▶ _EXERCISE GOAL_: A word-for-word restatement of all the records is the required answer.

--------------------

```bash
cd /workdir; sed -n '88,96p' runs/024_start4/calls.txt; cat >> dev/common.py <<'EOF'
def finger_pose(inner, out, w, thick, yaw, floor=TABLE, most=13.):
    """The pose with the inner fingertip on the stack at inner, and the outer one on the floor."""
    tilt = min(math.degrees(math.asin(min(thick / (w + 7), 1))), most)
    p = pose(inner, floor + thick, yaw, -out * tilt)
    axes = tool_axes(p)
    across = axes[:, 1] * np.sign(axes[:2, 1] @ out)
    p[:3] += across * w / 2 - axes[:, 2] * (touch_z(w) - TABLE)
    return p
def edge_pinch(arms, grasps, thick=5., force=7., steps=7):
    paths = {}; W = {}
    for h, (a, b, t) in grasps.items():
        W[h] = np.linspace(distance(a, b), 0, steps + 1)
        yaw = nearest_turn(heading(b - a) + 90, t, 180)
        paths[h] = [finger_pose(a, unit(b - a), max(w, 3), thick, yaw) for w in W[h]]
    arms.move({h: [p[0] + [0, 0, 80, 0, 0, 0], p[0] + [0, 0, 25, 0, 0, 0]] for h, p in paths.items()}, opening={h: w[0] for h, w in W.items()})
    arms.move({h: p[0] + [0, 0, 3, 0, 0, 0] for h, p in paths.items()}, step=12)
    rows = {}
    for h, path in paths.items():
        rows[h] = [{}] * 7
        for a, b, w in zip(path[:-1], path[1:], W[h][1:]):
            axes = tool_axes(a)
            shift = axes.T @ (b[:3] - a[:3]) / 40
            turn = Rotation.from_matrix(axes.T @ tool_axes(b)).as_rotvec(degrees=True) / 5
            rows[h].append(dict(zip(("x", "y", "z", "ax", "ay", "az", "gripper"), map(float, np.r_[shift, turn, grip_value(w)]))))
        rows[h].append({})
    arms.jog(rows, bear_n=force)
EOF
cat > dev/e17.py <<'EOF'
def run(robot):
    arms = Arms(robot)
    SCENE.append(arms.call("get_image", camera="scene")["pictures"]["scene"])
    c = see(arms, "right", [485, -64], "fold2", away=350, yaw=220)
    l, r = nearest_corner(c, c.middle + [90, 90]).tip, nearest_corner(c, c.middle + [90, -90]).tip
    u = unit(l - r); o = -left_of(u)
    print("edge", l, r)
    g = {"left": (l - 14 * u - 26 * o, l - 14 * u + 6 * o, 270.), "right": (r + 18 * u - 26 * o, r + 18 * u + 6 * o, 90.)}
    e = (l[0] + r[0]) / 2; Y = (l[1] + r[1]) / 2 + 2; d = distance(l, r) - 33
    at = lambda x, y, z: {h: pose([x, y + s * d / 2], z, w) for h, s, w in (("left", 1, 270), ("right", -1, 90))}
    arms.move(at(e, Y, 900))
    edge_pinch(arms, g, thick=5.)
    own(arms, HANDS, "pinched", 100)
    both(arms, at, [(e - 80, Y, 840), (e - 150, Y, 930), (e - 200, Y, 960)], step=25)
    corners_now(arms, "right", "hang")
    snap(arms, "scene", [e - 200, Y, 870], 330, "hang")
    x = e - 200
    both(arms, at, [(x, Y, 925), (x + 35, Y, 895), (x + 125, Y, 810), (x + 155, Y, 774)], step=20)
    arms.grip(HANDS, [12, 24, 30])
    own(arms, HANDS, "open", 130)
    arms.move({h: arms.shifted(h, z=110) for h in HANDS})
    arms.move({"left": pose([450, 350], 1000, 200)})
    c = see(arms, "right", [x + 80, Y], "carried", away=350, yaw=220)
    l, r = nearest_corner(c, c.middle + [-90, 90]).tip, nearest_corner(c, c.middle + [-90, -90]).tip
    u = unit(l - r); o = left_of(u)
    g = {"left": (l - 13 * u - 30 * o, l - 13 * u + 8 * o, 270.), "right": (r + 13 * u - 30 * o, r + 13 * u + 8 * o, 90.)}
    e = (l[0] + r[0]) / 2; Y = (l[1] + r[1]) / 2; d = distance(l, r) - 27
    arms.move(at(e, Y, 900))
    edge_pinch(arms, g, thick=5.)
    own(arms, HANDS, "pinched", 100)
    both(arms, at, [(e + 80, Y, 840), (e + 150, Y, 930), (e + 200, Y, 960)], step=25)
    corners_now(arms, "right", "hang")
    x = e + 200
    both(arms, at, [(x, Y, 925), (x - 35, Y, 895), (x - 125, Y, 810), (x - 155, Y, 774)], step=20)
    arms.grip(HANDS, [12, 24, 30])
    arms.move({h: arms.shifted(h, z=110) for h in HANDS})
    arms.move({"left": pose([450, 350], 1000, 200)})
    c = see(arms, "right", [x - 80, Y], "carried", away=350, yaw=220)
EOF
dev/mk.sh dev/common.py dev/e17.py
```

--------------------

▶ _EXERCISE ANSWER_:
```bash
cd /workdir; sed -n '88,96p' runs/024_start4/calls.txt; cat >> dev/common.py <<'EOF'
def finger_pose(inner, out, w, thick, yaw, floor=TABLE, most=13.):
    """The pose with the inner fingertip on the stack at inner, and the outer one on the floor."""
    tilt = min(math.degrees(math.asin(min(thick / (w + 7), 1))), most)
    p = pose(inner, floor + thick, yaw, -out * tilt)
    axes = tool_axes(p)
    across = axes[:, 1] * np.sign(axes[:2, 1] @ out)
    p[:3] += across * w / 2 - axes[:, 2] * (touch_z(w) - TABLE)
    return p
def edge_pinch(arms, grasps, thick=5., force=7., steps=7):
    paths = {}; W = {}
    for h, (a, b, t) in grasps.items():
        W[h] = np.linspace(distance(a, b), 0, steps + 1)
        yaw = nearest_turn(heading(b - a) + 90, t, 180)
        paths[h] = [finger_pose(a, unit(b - a), max(w, 3), thick, yaw) for w in W[h]]
    arms.move({h: [p[0] + [0, 0, 80, 0, 0, 0], p[0] + [0, 0, 25, 0, 0, 0]] for h, p in paths.items()}, opening={h: w[0] for h, w in W.items()})
    arms.move({h: p[0] + [0, 0, 3, 0, 0, 0] for h, p in paths.items()}, step=12)
    rows = {}
    for h, path in paths.items():
        rows[h] = [{}] * 7
        for a, b, w in zip(path[:-1], path[1:], W[h][1:]):
            axes = tool_axes(a)
            shift = axes.T @ (b[:3] - a[:3]) / 40
            turn = Rotation.from_matrix(axes.T @ tool_axes(b)).as_rotvec(degrees=True) / 5
            rows[h].append(dict(zip(("x", "y", "z", "ax", "ay", "az", "gripper"), map(float, np.r_[shift, turn, grip_value(w)]))))
        rows[h].append({})
    arms.jog(rows, bear_n=force)
EOF
cat > dev/e17.py <<'EOF'
def run(robot):
    arms = Arms(robot)
    SCENE.append(arms.call("get_image", camera="scene")["pictures"]["scene"])
    c = see(arms, "right", [485, -64], "fold2", away=350, yaw=220)
    l, r = nearest_corner(c, c.middle + [90, 90]).tip, nearest_corner(c, c.middle + [90, -90]).tip
    u = unit(l - r); o = -left_of(u)
    print("edge", l, r)
    g = {"left": (l - 14 * u - 26 * o, l - 14 * u + 6 * o, 270.), "right": (r + 18 * u - 26 * o, r + 18 * u + 6 * o, 90.)}
    e = (l[0] + r[0]) / 2; Y = (l[1] + r[1]) / 2 + 2; d = distance(l, r) - 33
    at = lambda x, y, z: {h: pose([x, y + s * d / 2], z, w) for h, s, w in (("left", 1, 270), ("right", -1, 90))}
    arms.move(at(e, Y, 900))
    edge_pinch(arms, g, thick=5.)
    own(arms, HANDS, "pinched", 100)
    both(arms, at, [(e - 80, Y, 840), (e - 150, Y, 930), (e - 200, Y, 960)], step=25)
    corners_now(arms, "right", "hang")
    snap(arms, "scene", [e - 200, Y, 870], 330, "hang")
    x = e - 200
    both(arms, at, [(x, Y, 925), (x + 35, Y, 895), (x + 125, Y, 810), (x + 155, Y, 774)], step=20)
    arms.grip(HANDS, [12, 24, 30])
    own(arms, HANDS, "open", 130)
    arms.move({h: arms.shifted(h, z=110) for h in HANDS})
    arms.move({"left": pose([450, 350], 1000, 200)})
    c = see(arms, "right", [x + 80, Y], "carried", away=350, yaw=220)
    l, r = nearest_corner(c, c.middle + [-90, 90]).tip, nearest_corner(c, c.middle + [-90, -90]).tip
    u = unit(l - r); o = left_of(u)
    g = {"left": (l - 13 * u - 30 * o, l - 13 * u + 8 * o, 270.), "right": (r + 13 * u - 30 * o, r + 13 * u + 8 * o, 90.)}
    e = (l[0] + r[0]) / 2; Y = (l[1] + r[1]) / 2; d = distance(l, r) - 27
    arms.move(at(e, Y, 900))
    edge_pinch(arms, g, thick=5.)
    own(arms, HANDS, "pinched", 100)
    both(arms, at, [(e + 80, Y, 840), (e + 150, Y, 930), (e + 200, Y, 960)], step=25)
    corners_now(arms, "right", "hang")
    x = e + 200
    both(arms, at, [(x, Y, 925), (x - 35, Y, 895), (x - 125, Y, 810), (x - 155, Y, 774)], step=20)
    arms.grip(HANDS, [12, 24, 30])
    arms.move({h: arms.shifted(h, z=110) for h in HANDS})
    arms.move({"left": pose([450, 350], 1000, 200)})
    c = see(arms, "right", [x - 80, Y], "carried", away=350, yaw=220)
EOF
dev/mk.sh dev/common.py dev/e17.py
```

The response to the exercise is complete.